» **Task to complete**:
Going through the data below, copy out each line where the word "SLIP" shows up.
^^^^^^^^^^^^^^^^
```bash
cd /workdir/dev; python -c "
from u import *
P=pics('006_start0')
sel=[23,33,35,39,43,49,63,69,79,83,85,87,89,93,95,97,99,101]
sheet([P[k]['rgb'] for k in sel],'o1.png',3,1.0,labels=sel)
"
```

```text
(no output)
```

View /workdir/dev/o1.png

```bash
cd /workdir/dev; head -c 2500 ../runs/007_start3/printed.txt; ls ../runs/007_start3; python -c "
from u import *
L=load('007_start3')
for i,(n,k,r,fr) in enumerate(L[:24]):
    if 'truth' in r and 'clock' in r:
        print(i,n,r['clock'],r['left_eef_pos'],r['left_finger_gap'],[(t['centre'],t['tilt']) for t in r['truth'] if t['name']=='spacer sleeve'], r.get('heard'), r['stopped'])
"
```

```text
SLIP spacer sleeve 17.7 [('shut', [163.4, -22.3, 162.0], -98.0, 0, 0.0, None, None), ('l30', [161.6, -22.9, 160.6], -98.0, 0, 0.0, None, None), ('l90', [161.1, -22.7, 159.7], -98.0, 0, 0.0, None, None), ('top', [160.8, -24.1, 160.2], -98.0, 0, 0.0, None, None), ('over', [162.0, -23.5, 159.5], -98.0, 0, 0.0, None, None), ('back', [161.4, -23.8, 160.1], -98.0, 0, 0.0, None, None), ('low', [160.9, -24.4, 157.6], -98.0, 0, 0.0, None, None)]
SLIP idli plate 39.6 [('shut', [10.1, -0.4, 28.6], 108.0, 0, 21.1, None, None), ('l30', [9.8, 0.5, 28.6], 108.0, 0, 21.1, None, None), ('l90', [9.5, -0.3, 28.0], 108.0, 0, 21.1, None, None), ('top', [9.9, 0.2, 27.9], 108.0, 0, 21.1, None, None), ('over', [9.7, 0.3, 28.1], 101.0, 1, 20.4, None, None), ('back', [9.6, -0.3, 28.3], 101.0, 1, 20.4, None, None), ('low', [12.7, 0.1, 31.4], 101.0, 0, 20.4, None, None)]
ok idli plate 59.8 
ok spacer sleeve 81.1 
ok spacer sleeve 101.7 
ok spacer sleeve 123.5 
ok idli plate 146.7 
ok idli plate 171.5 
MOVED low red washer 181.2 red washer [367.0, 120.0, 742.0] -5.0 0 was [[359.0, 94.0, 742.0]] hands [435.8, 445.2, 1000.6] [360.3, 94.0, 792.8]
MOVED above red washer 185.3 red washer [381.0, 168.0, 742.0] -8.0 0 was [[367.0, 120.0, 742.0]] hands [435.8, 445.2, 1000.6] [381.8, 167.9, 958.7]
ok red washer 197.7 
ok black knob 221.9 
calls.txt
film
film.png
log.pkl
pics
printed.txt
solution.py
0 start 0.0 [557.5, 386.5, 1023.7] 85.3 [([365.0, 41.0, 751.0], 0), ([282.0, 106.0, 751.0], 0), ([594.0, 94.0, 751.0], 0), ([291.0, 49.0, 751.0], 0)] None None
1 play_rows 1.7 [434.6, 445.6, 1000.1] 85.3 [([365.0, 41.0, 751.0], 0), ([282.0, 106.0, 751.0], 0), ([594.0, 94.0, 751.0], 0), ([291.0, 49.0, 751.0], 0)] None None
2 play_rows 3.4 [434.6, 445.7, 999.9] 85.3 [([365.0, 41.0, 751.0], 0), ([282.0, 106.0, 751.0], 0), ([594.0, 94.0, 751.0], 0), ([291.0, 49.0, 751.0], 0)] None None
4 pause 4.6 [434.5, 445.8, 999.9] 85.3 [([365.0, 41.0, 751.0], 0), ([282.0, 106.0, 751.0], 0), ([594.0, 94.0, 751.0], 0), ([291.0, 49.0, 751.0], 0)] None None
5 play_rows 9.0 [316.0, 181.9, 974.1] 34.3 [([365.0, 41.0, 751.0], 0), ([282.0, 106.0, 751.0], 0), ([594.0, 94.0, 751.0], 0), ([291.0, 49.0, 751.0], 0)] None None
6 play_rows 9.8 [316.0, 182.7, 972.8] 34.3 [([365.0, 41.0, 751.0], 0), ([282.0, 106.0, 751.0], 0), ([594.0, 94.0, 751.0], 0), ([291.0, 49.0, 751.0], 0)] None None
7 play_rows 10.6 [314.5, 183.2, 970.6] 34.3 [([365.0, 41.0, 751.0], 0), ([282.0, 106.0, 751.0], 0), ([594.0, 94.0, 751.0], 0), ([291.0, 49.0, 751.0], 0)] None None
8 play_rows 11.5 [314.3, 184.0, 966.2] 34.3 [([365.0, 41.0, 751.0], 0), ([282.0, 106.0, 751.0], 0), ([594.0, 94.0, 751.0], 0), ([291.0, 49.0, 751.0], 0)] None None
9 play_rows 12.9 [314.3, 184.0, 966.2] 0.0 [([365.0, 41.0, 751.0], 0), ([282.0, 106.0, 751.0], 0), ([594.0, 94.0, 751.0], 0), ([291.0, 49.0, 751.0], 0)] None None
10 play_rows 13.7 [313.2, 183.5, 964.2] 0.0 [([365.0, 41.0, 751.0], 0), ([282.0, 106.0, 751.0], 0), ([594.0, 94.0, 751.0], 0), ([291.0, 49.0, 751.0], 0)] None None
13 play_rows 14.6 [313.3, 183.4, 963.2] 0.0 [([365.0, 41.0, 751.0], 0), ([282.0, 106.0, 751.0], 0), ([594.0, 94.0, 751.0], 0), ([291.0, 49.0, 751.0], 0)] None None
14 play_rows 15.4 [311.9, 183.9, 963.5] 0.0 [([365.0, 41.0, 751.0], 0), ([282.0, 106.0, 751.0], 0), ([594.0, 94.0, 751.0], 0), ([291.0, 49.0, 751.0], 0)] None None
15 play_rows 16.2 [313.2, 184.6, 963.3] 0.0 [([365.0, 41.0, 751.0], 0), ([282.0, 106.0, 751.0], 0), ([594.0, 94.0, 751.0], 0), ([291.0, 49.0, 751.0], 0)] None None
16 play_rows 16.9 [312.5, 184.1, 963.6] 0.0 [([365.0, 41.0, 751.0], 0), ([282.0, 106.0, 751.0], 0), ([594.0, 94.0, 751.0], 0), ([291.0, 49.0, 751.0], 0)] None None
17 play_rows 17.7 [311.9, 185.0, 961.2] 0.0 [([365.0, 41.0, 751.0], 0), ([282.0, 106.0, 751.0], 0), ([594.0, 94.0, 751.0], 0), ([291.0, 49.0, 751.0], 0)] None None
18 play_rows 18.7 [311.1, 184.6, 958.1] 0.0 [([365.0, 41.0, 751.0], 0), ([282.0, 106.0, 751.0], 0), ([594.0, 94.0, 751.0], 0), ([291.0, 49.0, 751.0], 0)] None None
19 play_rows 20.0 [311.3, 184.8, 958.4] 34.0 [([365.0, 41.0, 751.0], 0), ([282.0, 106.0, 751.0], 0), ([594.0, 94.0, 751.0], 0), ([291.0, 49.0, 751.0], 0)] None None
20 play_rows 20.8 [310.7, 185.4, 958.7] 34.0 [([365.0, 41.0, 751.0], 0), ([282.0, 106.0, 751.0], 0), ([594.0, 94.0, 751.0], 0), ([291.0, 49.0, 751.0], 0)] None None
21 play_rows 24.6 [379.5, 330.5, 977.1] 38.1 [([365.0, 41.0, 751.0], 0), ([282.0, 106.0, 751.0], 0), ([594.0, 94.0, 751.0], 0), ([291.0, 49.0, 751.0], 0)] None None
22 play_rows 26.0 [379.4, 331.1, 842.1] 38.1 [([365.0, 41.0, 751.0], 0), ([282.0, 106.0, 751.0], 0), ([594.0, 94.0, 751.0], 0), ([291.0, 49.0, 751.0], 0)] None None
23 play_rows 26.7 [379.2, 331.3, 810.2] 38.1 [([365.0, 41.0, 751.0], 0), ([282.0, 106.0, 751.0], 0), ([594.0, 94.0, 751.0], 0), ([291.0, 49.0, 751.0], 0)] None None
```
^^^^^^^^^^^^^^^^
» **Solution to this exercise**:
SLIP spacer sleeve 17.7 [('shut', [163.4, -22.3, 162.0], -98.0, 0, 0.0, None, None), ('l30', [161.6, -22.9, 160.6], -98.0, 0, 0.0, None, None), ('l90', [161.1, -22.7, 159.7], -98.0, 0, 0.0, None, None), ('top', [160.8, -24.1, 160.2], -98.0, 0, 0.0, None, None), ('over', [162.0, -23.5, 159.5], -98.0, 0, 0.0, None, None), ('back', [161.4, -23.8, 160.1], -98.0, 0, 0.0, None, None), ('low', [160.9, -24.4, 157.6], -98.0, 0, 0.0, None, None)]
SLIP idli plate 39.6 [('shut', [10.1, -0.4, 28.6], 108.0, 0, 21.1, None, None), ('l30', [9.8, 0.5, 28.6], 108.0, 0, 21.1, None, None), ('l90', [9.5, -0.3, 28.0], 108.0, 0, 21.1, None, None), ('top', [9.9, 0.2, 27.9], 108.0, 0, 21.1, None, None), ('over', [9.7, 0.3, 28.1], 101.0, 1, 20.4, None, None), ('back', [9.6, -0.3, 28.3], 101.0, 1, 20.4, None, None), ('low', [12.7, 0.1, 31.4], 101.0, 0, 20.4, None, None)]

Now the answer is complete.